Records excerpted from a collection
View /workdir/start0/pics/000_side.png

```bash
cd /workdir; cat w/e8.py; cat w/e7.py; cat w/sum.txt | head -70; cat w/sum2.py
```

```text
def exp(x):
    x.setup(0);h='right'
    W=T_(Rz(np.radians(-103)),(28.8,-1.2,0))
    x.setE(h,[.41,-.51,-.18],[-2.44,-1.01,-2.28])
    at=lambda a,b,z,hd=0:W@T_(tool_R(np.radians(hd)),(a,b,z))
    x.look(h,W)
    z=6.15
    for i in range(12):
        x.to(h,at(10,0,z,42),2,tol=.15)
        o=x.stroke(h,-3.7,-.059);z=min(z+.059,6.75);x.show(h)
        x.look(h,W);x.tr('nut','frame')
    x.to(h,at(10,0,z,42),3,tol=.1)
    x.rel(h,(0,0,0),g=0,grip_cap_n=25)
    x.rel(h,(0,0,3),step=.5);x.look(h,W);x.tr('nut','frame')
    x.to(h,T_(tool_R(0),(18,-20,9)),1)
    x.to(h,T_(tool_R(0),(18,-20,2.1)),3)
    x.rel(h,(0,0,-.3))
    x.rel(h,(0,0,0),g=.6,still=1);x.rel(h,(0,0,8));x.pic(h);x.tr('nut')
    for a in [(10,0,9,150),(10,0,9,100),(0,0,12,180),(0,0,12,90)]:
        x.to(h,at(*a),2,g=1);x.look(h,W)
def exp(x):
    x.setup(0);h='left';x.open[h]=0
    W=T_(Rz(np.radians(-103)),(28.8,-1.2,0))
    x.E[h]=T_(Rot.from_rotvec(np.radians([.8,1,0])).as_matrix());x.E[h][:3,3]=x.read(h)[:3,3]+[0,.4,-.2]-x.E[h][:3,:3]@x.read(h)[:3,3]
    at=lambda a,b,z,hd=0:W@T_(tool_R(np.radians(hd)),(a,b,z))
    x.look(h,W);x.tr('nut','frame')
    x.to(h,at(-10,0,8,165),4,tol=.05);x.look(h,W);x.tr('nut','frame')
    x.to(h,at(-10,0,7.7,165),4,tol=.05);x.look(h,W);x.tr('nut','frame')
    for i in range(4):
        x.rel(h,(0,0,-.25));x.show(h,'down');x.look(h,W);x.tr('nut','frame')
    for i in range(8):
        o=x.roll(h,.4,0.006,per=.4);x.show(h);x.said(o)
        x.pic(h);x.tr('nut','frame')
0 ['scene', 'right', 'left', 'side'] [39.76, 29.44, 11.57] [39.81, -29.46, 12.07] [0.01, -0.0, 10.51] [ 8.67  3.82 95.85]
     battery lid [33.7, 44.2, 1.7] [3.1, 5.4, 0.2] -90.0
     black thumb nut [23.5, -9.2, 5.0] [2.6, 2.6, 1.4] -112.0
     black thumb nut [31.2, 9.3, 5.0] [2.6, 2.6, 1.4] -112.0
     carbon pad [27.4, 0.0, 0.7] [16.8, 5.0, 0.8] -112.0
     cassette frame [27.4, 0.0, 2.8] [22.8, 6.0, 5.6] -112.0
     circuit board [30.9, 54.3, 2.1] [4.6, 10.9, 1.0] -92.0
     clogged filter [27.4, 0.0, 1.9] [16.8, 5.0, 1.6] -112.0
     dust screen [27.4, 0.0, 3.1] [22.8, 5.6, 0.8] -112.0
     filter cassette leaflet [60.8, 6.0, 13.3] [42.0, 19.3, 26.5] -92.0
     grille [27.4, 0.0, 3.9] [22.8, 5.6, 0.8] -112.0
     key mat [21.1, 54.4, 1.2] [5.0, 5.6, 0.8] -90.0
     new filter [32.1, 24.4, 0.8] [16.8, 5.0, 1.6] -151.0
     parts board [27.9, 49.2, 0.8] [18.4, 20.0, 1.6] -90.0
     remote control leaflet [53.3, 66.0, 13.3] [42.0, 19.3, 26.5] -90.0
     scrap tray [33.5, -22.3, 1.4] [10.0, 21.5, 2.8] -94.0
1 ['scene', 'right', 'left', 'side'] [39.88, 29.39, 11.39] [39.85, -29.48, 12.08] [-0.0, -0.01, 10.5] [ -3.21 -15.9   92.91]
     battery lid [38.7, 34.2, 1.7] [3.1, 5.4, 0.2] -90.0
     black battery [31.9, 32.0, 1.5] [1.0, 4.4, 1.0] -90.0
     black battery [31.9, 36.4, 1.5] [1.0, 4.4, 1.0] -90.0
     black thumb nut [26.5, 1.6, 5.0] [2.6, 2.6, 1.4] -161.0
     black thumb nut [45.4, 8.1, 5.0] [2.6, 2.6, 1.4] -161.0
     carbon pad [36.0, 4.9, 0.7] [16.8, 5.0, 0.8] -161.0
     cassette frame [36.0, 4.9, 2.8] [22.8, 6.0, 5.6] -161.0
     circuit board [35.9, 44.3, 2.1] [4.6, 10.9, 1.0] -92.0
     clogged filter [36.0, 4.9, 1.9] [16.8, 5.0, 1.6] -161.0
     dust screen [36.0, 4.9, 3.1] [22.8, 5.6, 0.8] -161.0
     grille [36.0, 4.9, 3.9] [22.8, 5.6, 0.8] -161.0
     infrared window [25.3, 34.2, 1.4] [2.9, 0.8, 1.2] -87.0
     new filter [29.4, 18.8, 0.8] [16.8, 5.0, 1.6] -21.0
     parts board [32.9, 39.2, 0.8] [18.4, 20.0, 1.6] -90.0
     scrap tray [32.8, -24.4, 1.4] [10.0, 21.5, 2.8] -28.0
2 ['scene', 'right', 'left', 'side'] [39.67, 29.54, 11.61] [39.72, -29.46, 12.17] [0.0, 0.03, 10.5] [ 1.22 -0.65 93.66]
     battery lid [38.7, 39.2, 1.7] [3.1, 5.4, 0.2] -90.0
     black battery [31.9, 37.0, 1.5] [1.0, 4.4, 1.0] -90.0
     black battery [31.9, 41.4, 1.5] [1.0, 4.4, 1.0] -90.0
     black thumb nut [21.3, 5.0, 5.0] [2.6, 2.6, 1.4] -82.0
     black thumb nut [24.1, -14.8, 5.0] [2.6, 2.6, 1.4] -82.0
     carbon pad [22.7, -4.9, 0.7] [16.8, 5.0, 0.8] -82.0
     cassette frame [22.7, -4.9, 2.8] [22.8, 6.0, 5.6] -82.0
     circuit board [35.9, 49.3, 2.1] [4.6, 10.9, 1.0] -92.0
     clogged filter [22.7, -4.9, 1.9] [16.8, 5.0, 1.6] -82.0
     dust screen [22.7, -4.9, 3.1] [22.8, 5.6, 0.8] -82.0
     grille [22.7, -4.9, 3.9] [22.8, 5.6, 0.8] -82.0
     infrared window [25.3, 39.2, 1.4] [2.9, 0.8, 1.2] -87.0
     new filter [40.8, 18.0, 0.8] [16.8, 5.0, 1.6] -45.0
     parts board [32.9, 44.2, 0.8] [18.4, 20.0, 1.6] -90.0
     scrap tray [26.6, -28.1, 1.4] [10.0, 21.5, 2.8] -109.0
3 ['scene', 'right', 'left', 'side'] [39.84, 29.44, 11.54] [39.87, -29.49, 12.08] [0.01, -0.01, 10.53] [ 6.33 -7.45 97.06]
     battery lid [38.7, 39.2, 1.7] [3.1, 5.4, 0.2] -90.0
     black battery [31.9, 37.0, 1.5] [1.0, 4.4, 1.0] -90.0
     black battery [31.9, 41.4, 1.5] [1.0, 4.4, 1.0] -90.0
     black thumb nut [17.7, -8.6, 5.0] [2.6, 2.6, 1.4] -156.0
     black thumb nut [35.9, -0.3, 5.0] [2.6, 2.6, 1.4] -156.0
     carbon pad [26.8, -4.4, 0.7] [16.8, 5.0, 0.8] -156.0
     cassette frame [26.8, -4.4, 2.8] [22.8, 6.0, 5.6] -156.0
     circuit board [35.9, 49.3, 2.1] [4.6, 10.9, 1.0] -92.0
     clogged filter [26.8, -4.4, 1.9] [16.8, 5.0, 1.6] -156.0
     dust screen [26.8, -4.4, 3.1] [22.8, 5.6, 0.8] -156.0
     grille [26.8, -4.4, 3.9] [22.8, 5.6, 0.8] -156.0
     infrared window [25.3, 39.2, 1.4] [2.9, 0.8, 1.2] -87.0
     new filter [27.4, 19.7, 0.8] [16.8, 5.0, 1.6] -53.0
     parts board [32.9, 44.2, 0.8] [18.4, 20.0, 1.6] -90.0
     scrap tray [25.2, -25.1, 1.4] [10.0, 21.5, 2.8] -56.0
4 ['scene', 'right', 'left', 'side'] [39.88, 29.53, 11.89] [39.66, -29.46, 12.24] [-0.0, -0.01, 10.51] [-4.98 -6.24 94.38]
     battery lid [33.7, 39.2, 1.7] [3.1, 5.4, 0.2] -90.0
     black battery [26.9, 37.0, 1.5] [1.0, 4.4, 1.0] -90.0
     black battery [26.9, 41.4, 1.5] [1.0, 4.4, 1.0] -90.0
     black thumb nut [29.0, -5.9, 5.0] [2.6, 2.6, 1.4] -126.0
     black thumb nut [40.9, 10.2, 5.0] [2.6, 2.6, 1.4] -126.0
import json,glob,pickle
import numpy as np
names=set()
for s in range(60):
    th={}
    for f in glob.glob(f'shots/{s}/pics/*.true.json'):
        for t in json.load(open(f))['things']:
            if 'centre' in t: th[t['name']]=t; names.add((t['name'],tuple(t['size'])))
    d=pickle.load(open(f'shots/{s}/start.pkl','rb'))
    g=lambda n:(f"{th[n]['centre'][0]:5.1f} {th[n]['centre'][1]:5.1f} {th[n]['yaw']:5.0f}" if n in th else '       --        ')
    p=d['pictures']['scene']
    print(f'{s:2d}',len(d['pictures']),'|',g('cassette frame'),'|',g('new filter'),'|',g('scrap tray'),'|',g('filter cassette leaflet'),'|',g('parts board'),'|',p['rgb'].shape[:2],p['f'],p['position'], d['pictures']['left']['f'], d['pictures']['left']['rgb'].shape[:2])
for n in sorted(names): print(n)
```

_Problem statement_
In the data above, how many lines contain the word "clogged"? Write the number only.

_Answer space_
4